The Happiest Day in the Life of Olli Mäki sidesteps sports biopic clichés with a beautifully filmed, well-acted look at the balance between career fulfillment [sic] and personal happiness.’

Hannah McGill’s review on the BFI website expands on the latter part of that summary, with reference to films about protagonists ambitious for success in artistic as well as sporting endeavour.  Citing The Red Shoes and Whiplash, along with Rocky and The Fighter, McGill suggests that:

‘… the notion of necessary sacrifice remains hard for movies to resist – perhaps because filmmaking makes its own disruptive demands; perhaps because audiences enjoy being reminded that the gifted, driven and garlanded get their own share of hardship.

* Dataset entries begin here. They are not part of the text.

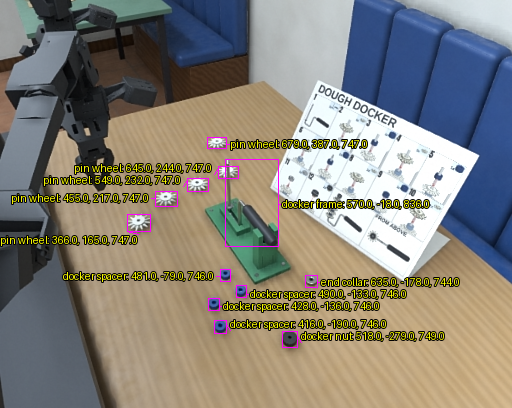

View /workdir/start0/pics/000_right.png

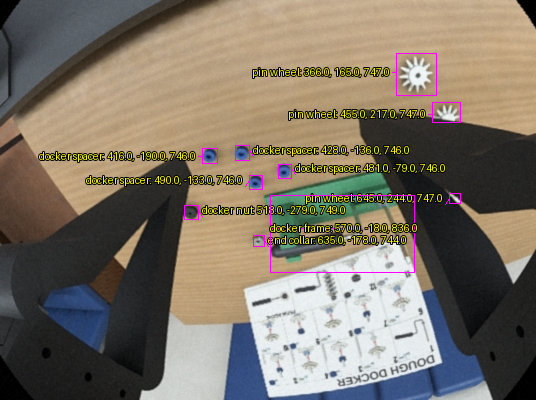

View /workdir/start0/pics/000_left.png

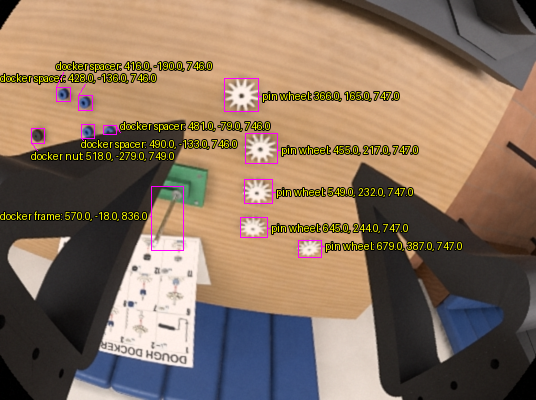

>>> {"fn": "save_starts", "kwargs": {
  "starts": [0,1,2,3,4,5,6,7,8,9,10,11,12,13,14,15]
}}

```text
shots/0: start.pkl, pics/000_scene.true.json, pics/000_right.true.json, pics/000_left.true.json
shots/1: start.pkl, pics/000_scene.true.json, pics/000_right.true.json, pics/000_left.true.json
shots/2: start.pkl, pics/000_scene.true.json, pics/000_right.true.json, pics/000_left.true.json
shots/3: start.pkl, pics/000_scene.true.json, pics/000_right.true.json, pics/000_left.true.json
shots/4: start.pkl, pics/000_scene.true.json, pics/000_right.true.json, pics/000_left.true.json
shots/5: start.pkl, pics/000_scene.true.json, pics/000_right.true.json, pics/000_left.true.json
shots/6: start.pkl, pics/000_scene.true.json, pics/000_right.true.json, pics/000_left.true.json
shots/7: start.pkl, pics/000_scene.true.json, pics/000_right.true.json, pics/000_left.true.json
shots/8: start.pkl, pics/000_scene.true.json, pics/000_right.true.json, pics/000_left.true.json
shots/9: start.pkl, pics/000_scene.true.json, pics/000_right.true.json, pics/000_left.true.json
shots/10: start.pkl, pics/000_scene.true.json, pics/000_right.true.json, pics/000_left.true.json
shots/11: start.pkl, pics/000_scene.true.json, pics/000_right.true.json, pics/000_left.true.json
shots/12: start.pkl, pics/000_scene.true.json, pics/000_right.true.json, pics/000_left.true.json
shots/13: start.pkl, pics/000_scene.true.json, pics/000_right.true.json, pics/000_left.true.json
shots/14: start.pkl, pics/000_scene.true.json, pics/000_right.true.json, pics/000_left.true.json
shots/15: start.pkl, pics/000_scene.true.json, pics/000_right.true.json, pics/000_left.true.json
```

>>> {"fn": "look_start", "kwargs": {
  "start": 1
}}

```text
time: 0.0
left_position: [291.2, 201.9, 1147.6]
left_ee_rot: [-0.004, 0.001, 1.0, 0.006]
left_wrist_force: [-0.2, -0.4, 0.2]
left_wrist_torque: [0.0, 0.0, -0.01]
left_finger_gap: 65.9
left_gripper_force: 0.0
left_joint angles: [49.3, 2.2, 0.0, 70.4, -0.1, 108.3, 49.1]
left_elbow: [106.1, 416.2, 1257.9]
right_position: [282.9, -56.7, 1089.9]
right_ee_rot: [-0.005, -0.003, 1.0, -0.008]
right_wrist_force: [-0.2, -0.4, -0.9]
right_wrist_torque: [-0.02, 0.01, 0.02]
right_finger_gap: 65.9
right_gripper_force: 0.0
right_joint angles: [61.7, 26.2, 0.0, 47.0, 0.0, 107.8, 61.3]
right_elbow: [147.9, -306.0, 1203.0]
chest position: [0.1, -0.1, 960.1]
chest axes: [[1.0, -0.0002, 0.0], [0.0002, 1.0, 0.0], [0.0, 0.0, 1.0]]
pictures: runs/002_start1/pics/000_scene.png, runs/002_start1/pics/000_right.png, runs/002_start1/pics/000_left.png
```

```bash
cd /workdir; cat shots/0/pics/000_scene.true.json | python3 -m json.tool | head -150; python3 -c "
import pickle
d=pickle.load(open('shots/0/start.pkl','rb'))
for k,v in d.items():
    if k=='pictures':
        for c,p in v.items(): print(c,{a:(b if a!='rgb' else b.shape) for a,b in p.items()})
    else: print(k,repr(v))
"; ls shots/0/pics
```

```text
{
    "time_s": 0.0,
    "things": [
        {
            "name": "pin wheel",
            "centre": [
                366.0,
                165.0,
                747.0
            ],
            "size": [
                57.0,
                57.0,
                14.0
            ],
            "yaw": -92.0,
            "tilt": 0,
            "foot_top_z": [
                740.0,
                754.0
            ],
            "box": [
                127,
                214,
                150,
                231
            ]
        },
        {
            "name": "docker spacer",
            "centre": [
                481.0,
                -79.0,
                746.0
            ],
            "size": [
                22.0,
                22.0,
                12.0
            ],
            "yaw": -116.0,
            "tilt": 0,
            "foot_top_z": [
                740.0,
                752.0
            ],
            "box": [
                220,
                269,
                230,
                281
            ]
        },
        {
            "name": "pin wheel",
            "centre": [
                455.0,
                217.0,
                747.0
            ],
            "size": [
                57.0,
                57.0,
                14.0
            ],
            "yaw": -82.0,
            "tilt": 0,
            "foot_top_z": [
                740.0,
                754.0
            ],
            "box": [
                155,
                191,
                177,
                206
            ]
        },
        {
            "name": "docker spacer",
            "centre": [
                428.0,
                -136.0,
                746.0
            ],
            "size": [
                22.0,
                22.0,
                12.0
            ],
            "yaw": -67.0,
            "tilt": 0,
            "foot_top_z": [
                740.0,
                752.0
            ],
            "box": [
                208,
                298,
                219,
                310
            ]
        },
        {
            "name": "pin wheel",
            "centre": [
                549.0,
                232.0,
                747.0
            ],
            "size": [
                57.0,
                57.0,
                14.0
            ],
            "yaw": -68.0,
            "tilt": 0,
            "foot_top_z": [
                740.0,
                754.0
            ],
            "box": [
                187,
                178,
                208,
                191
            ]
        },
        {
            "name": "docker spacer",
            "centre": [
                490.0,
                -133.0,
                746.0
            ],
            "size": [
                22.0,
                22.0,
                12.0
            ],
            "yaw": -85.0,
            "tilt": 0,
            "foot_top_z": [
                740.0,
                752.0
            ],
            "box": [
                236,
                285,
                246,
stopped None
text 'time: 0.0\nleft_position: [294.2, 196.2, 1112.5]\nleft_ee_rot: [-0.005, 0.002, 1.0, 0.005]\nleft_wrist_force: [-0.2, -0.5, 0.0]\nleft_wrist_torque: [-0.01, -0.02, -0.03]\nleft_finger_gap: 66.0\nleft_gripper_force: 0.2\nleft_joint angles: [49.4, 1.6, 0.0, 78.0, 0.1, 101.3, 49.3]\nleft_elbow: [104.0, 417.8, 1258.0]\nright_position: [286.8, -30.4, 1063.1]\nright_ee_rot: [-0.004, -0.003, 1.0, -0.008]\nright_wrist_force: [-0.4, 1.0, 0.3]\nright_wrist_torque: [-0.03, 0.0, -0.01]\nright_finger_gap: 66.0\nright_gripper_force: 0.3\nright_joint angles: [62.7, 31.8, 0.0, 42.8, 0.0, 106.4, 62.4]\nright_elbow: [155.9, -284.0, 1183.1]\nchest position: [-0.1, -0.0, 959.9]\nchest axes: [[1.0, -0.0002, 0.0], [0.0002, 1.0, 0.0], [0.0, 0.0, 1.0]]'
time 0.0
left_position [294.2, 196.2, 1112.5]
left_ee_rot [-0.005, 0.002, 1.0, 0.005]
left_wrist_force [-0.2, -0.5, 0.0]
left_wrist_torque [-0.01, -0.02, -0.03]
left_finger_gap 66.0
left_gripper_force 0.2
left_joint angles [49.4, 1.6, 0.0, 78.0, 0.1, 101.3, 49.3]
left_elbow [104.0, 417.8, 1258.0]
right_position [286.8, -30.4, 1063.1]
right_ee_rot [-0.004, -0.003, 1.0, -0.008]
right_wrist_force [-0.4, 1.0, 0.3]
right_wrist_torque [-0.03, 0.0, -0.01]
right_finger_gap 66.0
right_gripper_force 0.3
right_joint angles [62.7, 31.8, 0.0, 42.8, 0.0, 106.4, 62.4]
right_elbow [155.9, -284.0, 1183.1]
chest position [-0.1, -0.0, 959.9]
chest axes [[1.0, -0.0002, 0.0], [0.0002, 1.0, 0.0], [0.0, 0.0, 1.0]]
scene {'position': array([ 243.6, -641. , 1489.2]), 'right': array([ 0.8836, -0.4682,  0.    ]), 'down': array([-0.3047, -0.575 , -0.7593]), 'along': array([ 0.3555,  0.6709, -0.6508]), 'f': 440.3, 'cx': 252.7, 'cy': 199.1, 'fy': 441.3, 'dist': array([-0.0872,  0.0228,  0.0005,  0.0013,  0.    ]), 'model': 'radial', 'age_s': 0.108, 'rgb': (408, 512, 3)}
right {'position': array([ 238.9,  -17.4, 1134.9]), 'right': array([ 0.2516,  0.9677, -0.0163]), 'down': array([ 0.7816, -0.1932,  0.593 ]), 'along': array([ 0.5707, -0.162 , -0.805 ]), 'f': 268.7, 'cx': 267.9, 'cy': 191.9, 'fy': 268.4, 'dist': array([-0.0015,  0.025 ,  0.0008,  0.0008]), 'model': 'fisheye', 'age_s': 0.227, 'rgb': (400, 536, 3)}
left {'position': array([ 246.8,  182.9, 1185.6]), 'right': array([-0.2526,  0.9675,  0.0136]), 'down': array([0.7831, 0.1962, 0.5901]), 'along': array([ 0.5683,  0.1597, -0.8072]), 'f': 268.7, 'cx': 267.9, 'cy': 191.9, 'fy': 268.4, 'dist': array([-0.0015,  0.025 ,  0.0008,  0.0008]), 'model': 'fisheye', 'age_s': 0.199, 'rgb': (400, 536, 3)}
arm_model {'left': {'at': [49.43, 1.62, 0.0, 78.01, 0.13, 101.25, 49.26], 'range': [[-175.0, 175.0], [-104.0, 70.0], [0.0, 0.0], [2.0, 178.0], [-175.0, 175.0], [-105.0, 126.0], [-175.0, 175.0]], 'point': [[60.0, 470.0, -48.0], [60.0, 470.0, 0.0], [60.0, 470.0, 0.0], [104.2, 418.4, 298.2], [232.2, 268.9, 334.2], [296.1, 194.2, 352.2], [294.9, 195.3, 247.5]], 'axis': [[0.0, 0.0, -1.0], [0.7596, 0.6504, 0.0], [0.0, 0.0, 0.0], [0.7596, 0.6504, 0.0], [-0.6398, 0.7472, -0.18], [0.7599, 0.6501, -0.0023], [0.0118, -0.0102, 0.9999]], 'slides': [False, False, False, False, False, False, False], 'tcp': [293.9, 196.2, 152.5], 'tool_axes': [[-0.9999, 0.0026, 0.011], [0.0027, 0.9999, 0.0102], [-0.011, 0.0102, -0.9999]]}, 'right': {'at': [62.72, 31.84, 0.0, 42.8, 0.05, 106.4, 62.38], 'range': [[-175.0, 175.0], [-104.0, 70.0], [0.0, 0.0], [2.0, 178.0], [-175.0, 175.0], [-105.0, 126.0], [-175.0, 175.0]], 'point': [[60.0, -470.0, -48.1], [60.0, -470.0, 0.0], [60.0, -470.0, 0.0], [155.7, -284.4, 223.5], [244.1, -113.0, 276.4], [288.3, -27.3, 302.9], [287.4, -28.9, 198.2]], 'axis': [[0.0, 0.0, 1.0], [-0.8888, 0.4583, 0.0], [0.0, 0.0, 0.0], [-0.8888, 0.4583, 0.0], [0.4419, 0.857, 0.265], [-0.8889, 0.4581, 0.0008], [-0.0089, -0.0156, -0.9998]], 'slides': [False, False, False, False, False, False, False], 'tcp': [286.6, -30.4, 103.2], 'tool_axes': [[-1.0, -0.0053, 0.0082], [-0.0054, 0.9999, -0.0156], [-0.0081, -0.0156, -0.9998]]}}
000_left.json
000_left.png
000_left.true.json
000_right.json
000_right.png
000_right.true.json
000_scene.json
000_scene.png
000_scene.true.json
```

When love can be enjoyed, it’s because the lover is a proven boon to the gifted one’s progress … The Happiest Day in the Life of Olli Mäki bucks this convention with one bracingly simple suggestion: that finding, being with and caring for the person you love might be more important than running yourself ragged in pursuit of passing glory.’

The picture is beautifully filmed and well acted – by Jarkko Lahti (Olli) and Oona Airola (Raija) anyway – yet I found it irritating, for reasons stemming from a further difference between it and the other films mentioned by McGill:  its factual basis.  Although this has magnified some of the praise for Olli Mäki, it is, in several ways, a puzzling foundation for a parable about forced, unwanted expectations, in professional sport or beyond.  I’d have no problem, in principle, with a fictional piece carrying the moral message that Hannah McGill attributes to this film (except that I’m struggling, in spite of what she says, to think of movies that don’t warn against the perils of single-minded pursuit of sporting success).  But in order to make the point using this material Juho Kuosmanen has to distort it.  The Moore-Mäki fight must have been a big deal in Finland, and an unusually good payday for Olli, but the film stresses only its artificial and pressurising aspects:  a magazine photo shoot, with the pint-sized fighter on a stool in order to appear taller than the glamorous model beside him; an interfering film crew making a documentary about his training.  Even allowing that he’s showing things from Olli’s increasingly anxious point of view, Kuosmanen presents a decidedly partial (in more ways than one) account of the fight build-up.    He may have been a reluctant national hero but it’s surprising, for example, that the other boxers with whom Olli trains don’t react, either in awe or in envy, to his relative celebrity.  (Mäki also had an impressive record as an amateur, winning the 1959 European Lightweight title before turning pro the following year.)  Yet he’s just one of the lads, treated by the others with a mild affection that’s almost patronising.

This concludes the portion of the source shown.